Capture d'écran de l'émission Quotidien, sur TMC. Capture d'écran de l'émission Quotidien, sur TMC.
La grande question qui a agité les chaînes « d’info en continue » c’est qu’une femme voilée a parlé au Président… Une femme voilée - le Président est vraiment courageux, selon certains il prend des risques, il va au contact (mais ce n'est pas le débat du jour) - Et de la discussion qui a duré, les « journalistes » de ces chaînes n’ont retenu qu’une seule chose…« Un paradoxe ». Elle ne demandait pas la « séparation », elle voulait de la « mixité sociale ». Les éditorialistes sont restés bouche bée... Mais j'explique mal.

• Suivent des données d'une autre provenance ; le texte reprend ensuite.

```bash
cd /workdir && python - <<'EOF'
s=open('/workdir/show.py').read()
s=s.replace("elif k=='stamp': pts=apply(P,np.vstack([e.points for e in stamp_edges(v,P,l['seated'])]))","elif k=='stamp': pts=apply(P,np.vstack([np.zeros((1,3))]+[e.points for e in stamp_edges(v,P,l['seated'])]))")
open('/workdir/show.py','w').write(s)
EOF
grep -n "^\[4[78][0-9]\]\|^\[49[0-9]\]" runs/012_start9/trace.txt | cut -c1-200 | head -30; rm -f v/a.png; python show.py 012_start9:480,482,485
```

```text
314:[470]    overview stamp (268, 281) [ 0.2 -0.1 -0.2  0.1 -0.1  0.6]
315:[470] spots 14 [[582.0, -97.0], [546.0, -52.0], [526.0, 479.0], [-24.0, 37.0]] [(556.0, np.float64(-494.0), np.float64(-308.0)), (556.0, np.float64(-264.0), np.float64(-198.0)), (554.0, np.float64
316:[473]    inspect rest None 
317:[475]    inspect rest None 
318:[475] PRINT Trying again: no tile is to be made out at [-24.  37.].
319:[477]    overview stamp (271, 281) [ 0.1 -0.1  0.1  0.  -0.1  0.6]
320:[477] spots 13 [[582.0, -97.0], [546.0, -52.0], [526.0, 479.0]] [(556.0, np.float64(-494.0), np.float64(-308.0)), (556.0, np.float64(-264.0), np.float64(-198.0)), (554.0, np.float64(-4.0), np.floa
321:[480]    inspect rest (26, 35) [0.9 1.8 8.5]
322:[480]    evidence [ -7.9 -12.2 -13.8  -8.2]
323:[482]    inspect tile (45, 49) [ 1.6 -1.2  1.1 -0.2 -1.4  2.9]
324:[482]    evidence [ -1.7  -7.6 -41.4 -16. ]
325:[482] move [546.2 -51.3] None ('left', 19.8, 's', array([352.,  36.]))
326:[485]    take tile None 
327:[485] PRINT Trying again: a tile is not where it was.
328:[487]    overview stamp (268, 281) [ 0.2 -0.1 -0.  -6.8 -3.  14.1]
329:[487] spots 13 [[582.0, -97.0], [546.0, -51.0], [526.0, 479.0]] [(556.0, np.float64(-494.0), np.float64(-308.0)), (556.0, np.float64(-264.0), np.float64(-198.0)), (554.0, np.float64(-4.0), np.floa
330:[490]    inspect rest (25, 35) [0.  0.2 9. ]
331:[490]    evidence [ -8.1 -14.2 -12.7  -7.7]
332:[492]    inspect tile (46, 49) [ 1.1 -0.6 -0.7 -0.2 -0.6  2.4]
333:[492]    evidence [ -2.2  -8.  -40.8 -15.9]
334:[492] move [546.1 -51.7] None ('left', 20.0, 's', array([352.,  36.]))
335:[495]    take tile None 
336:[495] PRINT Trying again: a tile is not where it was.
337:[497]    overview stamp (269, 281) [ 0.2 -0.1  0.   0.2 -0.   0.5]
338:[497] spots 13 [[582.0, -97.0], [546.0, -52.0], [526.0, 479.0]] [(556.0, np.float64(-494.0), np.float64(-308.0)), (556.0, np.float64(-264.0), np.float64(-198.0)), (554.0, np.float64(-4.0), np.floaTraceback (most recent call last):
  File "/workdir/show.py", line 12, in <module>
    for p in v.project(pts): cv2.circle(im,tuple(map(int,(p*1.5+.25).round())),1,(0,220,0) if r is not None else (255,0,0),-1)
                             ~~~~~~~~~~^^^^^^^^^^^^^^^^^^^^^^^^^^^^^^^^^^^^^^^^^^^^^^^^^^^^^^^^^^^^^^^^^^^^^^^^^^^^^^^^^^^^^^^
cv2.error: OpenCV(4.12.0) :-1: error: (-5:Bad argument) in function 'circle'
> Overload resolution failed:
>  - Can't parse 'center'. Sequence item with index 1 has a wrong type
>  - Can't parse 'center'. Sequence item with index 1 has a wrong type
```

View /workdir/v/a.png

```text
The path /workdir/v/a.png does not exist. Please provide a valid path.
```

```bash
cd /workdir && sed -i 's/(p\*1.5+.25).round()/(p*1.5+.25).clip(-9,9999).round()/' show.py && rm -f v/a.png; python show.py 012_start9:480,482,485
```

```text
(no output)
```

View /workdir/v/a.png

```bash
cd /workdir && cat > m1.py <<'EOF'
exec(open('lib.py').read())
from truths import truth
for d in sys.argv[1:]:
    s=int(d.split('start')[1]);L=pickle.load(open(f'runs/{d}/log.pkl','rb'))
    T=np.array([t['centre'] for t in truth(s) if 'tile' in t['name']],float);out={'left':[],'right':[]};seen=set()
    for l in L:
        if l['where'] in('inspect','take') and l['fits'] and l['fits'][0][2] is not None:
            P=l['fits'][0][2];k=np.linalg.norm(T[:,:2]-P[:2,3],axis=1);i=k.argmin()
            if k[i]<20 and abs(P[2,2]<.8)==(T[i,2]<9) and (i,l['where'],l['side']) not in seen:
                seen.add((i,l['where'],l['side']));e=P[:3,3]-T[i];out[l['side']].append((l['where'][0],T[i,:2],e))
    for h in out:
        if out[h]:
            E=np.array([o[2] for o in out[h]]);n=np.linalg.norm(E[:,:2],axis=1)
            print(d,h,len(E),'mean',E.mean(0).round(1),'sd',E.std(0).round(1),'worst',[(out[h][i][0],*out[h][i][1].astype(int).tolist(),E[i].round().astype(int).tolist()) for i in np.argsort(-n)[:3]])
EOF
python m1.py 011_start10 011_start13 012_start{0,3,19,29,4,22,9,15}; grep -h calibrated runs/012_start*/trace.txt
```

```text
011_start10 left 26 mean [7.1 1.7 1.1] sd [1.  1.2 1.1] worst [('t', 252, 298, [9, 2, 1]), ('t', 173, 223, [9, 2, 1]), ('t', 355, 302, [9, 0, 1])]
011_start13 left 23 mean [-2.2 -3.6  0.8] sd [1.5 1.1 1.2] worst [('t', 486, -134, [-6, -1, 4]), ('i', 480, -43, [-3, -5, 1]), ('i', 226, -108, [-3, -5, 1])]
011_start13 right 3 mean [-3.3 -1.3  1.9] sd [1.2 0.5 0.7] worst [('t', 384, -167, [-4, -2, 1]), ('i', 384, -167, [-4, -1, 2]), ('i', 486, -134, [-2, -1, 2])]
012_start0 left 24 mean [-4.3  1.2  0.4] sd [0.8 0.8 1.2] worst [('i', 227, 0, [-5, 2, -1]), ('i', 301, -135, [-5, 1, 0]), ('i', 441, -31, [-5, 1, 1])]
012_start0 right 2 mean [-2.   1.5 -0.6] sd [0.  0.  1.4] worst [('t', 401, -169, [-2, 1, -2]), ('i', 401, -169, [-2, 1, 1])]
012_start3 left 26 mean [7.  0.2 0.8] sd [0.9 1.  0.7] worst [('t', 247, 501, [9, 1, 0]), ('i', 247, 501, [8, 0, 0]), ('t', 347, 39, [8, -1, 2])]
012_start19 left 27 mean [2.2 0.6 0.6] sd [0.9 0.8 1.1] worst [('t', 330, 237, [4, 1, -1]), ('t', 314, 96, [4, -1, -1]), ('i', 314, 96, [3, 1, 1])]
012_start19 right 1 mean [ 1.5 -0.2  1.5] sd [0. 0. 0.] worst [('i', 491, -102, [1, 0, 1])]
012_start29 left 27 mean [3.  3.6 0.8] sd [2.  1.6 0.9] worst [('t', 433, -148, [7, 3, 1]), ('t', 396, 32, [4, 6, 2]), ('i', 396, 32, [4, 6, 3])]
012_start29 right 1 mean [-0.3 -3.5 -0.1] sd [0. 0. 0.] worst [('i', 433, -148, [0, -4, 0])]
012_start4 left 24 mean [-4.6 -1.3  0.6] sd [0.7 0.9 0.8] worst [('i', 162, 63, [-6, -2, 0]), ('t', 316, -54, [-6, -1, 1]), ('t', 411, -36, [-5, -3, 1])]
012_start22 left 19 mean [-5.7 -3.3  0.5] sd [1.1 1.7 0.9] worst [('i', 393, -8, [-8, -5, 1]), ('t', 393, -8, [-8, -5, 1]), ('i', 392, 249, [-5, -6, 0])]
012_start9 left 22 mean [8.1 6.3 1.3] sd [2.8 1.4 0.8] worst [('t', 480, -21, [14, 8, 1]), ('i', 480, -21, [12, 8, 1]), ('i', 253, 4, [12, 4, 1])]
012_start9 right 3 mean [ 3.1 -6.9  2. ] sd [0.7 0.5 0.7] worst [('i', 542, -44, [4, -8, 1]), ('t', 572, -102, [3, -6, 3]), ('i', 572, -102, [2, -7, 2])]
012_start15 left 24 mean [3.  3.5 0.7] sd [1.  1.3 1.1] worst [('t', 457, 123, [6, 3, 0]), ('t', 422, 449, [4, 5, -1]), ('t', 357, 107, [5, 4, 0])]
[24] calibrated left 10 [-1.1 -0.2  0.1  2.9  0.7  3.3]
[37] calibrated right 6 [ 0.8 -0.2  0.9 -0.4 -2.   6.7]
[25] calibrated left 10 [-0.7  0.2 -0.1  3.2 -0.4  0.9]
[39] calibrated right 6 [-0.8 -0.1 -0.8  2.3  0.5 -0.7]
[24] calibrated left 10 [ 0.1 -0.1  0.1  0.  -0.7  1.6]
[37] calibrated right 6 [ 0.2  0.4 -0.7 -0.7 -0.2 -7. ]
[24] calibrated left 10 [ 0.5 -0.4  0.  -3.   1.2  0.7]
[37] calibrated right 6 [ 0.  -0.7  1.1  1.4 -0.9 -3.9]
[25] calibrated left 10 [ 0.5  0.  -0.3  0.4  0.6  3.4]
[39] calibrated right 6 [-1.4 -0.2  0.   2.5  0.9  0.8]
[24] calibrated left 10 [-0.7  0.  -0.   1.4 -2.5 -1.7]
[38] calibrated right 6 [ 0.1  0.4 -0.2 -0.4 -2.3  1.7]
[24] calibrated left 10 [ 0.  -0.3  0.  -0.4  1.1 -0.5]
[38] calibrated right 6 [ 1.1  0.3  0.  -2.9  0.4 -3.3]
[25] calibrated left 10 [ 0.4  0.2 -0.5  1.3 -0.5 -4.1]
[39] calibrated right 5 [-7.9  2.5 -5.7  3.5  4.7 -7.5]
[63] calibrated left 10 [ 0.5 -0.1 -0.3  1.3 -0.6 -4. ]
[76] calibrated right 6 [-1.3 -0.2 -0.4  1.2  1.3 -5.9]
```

La dame (une mère de famille) - qui a répété à un journaliste de TMC qu’elle faisait partie d’une famille qui « lisait » une famille « cultivée »- cette dame donc a raconté une anecdote à Emmanuel Macron : un de ces enfants lui a demandé si le prénom Pierre existait vraiment où si ce nom n’apparaissait que dans les livres! Le Président, pour une fois, en resta coi. Petit coup d’œil discret pour chercher de l’aide et sourcil largement surélevé montrant un étonnement non simulé. Emmanuel Macron - qui lutte contre le « séparatisme » - venait de rencontrer lui aussi un « paradoxe » (selon les éditorialistes des chaînes d’infos qui diffusent quelques fois des commentaires d’extrême droite en continue). Cette femme voilée racontait qu’elle envoyait une de ces filles (si j’ai bien compris) dans une école privée catholique pour qu’elle puisse vivre la «mixité sociale » qu’elle même avait connu dans l’école de la République à son arrivée en France… « C’est un paradoxe, c’est un paradoxe» ont psalmodié - comme n'importe quel fou de dieu-  les éditorialistes des chaînes qui débitent quelques fois des conneries en continue.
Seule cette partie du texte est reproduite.